On ne peut pas non plus reprocher aux gens leur scepticisme en matière de politique de santé. La Suisse tente depuis 20 ans de freiner les coûts – sans succès. Il faut bien se l'avouer: compte tenu de l'immigration, du vieillissement de la population et des nouvelles possibilités de diagnostic et de thérapie révolutionnaires et par conséquent coûteuses, il n'est pas facile de trouver la solution miracle. 

La Berne fédérale manque de courage

Mais ce n'est que la moitié de l'histoire. L'autre moitié est qu'il n'y a pas assez de courage politique dans la Berne fédérale. Les conseillers fédéraux ne font plus de propositions courageuses par peur de se heurter au lobbying des cantons et des associations.

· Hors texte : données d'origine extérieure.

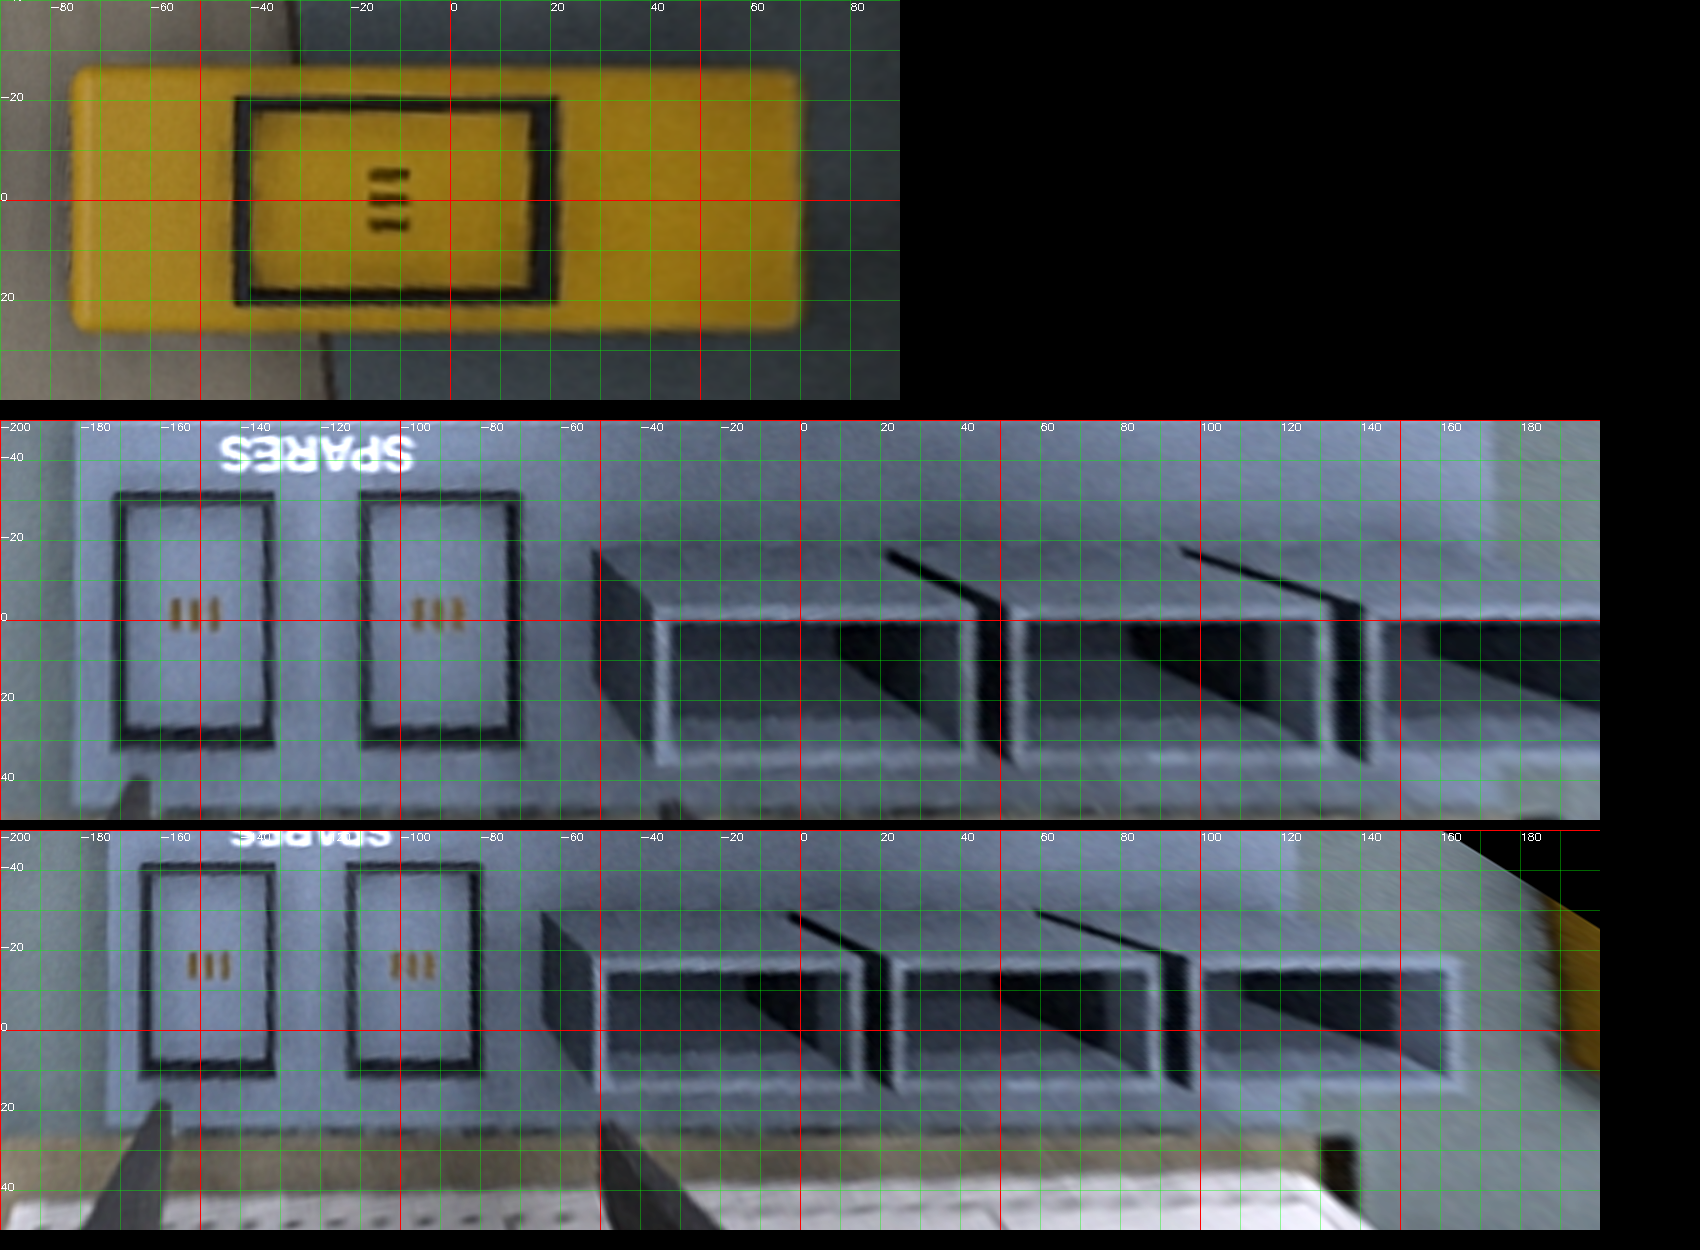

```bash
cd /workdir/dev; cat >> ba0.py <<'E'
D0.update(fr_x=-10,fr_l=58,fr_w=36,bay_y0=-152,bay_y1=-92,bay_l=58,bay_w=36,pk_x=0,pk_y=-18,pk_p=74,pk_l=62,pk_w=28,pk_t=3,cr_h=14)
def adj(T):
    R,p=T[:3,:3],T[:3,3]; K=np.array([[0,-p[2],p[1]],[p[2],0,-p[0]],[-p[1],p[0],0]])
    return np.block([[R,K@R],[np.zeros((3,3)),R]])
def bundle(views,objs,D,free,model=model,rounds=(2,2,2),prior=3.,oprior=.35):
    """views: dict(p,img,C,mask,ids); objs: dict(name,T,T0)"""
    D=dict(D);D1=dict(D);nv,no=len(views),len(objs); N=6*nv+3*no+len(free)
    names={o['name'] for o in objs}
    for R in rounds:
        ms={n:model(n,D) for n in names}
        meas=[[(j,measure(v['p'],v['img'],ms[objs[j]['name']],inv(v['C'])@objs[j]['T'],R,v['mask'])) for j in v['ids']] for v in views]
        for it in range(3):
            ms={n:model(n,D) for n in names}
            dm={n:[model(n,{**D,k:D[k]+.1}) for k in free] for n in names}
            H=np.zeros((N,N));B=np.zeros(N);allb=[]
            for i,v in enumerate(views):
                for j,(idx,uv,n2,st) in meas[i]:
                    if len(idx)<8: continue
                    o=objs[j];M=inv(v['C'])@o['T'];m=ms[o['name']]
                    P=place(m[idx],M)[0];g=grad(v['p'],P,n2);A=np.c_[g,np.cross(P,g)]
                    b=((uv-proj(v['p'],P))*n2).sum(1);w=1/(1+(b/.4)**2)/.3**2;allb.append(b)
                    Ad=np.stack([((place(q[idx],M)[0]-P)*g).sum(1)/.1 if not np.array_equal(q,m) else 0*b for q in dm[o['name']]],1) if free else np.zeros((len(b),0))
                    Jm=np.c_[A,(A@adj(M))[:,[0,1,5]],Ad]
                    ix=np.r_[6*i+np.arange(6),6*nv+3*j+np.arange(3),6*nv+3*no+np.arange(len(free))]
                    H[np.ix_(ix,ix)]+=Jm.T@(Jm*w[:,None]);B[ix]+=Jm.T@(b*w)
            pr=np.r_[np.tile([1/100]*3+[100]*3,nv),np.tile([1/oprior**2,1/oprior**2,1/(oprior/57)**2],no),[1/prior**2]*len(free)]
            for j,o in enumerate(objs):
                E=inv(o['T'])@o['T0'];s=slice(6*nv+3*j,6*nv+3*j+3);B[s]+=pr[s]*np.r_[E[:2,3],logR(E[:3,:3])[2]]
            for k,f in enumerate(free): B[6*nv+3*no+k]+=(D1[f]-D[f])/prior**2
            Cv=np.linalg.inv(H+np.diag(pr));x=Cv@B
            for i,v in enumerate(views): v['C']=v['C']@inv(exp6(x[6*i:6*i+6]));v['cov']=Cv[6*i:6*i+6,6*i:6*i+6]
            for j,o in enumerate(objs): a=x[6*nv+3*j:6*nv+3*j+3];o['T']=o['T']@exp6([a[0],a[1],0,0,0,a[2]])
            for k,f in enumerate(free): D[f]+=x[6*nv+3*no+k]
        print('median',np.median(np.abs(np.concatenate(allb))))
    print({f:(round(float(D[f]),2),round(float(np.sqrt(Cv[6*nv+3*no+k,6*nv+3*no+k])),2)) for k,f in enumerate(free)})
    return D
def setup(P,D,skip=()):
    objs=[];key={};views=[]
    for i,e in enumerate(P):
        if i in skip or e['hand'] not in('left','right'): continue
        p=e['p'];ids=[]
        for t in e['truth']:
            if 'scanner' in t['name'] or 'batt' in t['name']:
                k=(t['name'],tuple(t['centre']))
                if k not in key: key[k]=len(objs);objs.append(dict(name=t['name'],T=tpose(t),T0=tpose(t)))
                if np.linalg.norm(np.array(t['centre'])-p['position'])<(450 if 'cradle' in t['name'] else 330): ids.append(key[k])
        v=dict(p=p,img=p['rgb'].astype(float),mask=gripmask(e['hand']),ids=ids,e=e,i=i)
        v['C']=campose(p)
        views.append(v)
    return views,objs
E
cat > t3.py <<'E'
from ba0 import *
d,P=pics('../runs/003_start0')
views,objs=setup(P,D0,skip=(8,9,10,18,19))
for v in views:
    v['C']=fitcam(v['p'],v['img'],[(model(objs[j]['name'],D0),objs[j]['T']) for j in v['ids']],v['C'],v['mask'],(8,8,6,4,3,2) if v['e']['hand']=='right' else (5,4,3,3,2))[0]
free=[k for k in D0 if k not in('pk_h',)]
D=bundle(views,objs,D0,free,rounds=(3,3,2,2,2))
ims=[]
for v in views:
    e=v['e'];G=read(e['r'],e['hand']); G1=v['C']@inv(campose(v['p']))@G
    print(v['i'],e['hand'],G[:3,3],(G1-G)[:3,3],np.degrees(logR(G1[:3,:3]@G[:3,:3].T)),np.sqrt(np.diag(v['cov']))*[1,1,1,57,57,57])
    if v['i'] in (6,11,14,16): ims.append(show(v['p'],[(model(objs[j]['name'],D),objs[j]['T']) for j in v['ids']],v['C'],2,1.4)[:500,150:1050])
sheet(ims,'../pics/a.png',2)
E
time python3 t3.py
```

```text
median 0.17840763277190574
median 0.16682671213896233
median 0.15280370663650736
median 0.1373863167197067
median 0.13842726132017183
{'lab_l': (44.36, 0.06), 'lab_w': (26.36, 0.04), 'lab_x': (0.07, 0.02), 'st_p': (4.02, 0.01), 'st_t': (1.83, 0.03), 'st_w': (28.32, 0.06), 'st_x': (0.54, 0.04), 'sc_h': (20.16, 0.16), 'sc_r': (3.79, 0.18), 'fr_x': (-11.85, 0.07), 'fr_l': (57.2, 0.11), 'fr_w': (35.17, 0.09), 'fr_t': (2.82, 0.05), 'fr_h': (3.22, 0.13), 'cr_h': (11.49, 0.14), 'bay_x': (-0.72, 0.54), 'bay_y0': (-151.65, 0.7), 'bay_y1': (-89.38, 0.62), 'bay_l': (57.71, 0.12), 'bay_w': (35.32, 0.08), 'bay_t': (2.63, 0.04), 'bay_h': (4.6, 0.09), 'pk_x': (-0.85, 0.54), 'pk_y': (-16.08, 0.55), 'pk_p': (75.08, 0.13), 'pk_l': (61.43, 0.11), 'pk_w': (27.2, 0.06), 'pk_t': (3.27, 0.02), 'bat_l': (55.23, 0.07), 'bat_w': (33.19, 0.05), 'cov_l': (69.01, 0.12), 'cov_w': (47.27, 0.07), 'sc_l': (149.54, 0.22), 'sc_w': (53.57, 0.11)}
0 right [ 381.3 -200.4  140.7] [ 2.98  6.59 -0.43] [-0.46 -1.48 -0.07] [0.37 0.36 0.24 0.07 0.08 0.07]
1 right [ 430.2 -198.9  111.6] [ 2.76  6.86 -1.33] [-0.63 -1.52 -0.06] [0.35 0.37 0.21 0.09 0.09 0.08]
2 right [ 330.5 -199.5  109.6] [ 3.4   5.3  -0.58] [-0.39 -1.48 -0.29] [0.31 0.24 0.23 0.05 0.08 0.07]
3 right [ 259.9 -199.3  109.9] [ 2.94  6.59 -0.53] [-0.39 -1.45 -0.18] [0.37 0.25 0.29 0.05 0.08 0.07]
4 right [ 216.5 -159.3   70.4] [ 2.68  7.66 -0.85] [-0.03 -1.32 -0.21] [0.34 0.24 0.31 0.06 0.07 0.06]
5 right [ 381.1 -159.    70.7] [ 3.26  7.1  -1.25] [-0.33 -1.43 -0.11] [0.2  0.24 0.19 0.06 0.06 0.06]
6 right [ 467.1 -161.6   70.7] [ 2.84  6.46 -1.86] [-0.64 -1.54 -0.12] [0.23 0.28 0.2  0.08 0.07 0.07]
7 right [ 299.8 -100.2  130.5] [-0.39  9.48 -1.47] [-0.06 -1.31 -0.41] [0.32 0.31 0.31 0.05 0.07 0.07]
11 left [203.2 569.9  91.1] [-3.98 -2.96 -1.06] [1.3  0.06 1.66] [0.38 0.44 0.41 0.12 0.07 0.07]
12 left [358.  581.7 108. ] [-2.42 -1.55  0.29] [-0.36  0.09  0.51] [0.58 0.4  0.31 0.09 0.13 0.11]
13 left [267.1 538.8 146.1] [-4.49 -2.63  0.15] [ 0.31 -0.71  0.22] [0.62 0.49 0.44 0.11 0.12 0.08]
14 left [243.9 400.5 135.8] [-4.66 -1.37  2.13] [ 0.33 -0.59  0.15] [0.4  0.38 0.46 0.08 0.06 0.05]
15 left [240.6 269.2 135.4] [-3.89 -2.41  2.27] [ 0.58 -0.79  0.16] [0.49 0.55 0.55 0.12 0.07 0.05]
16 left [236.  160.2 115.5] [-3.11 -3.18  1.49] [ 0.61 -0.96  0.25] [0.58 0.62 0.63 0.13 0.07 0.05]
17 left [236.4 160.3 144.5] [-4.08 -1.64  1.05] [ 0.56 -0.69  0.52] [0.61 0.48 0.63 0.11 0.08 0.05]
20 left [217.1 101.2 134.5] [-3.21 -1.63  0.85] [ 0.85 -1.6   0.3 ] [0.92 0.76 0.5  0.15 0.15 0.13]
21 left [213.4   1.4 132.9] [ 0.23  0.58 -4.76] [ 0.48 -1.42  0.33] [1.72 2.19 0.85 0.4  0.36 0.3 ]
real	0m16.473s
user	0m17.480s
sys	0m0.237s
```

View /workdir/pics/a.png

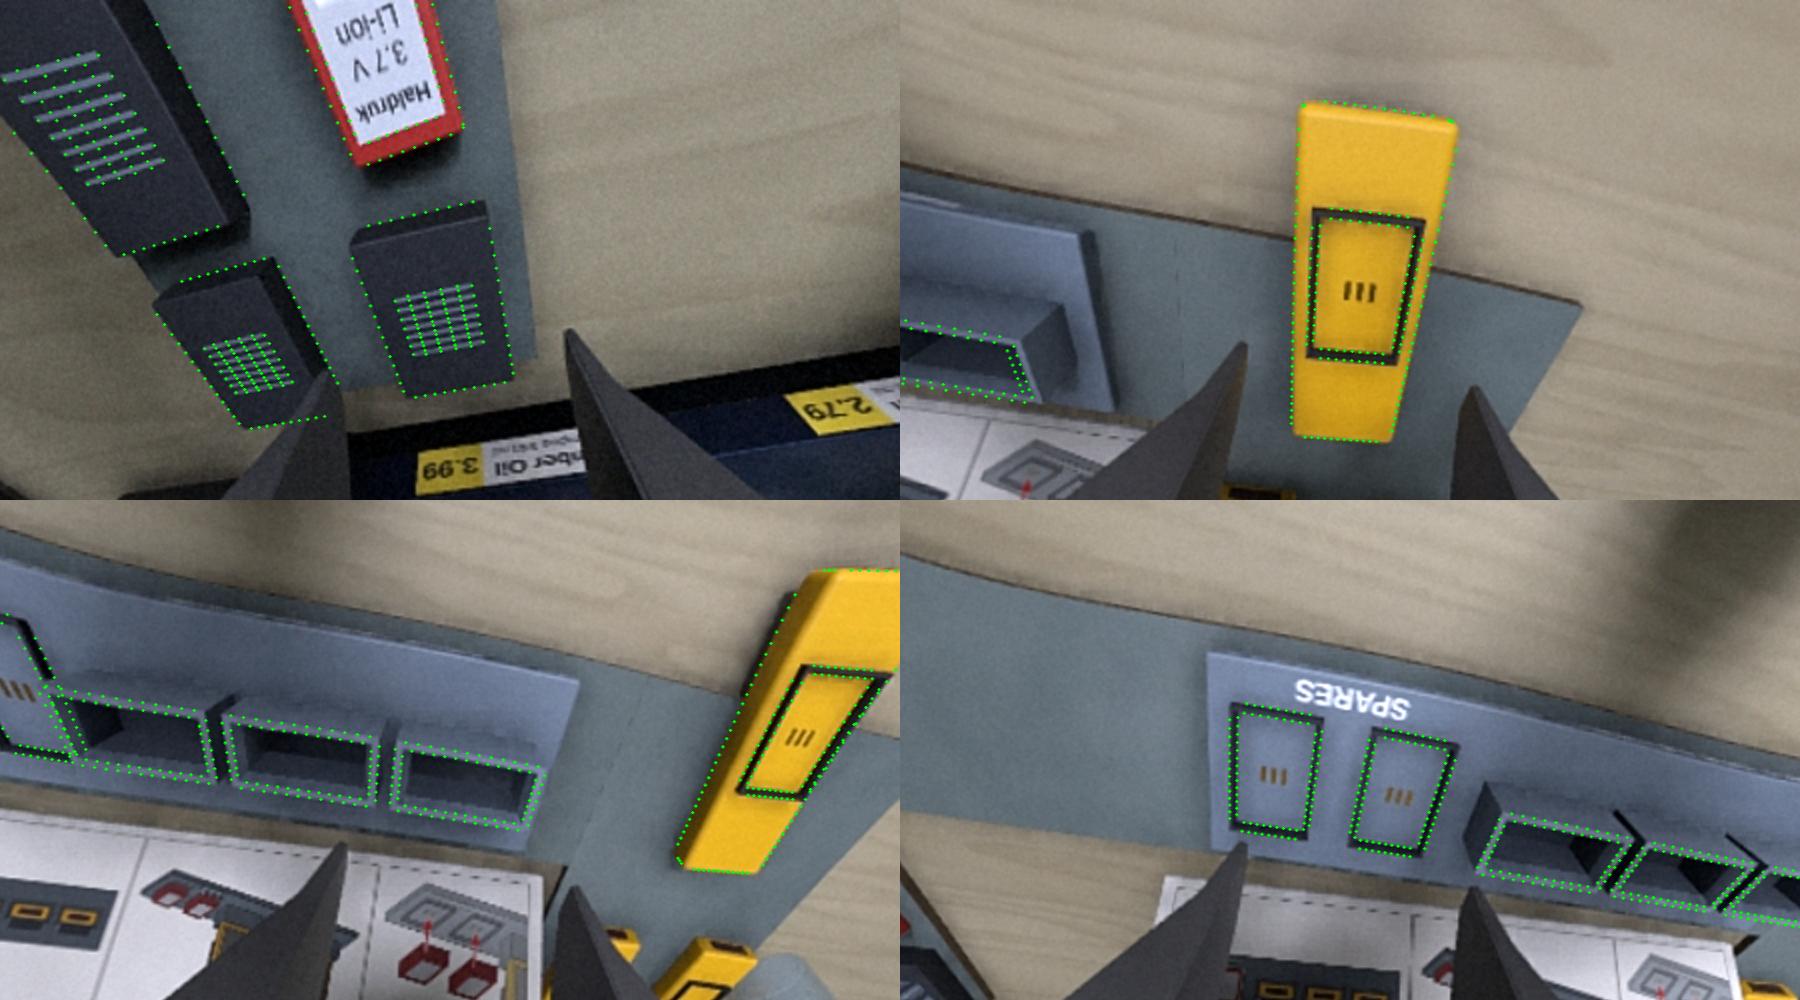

Le Parlement regorge de lobbyistes, où les intérêts particuliers font que l'on ne pratique tout au plus qu'une politique de replâtrage. 

Pour ne prendre que deux exemples: le Conseil fédéral a renoncé à introduire un nombre minimum de cas pour certaines opérations qu'un hôpital doit atteindre. Cela aurait pourtant permis de promouvoir un paysage hospitalier judicieux et, accessoirement, d'améliorer la qualité. Le système de prix de référence proposé par le Conseil fédéral, qui aurait encouragé les génériques et aurait ainsi permis de réduire les coûts des médicaments de 300 à 500 millions de francs, a échoué de justesse au Parlement.

Le constat est amer, car il ne signifie rien d'autre que ceci: la population ne fait plus confiance à la politique pour résoudre les grands problèmes. Mais il y a toujours de l'espoir: même en cas de non au frein aux coûts, il appartient à la politique de regagner la confiance du peuple. Les idées de réforme du système de santé sont légion, de nouvelles interventions sont déposées à chaque session. Il suffit que le Parlement fédéral les prenne sérieusement en main.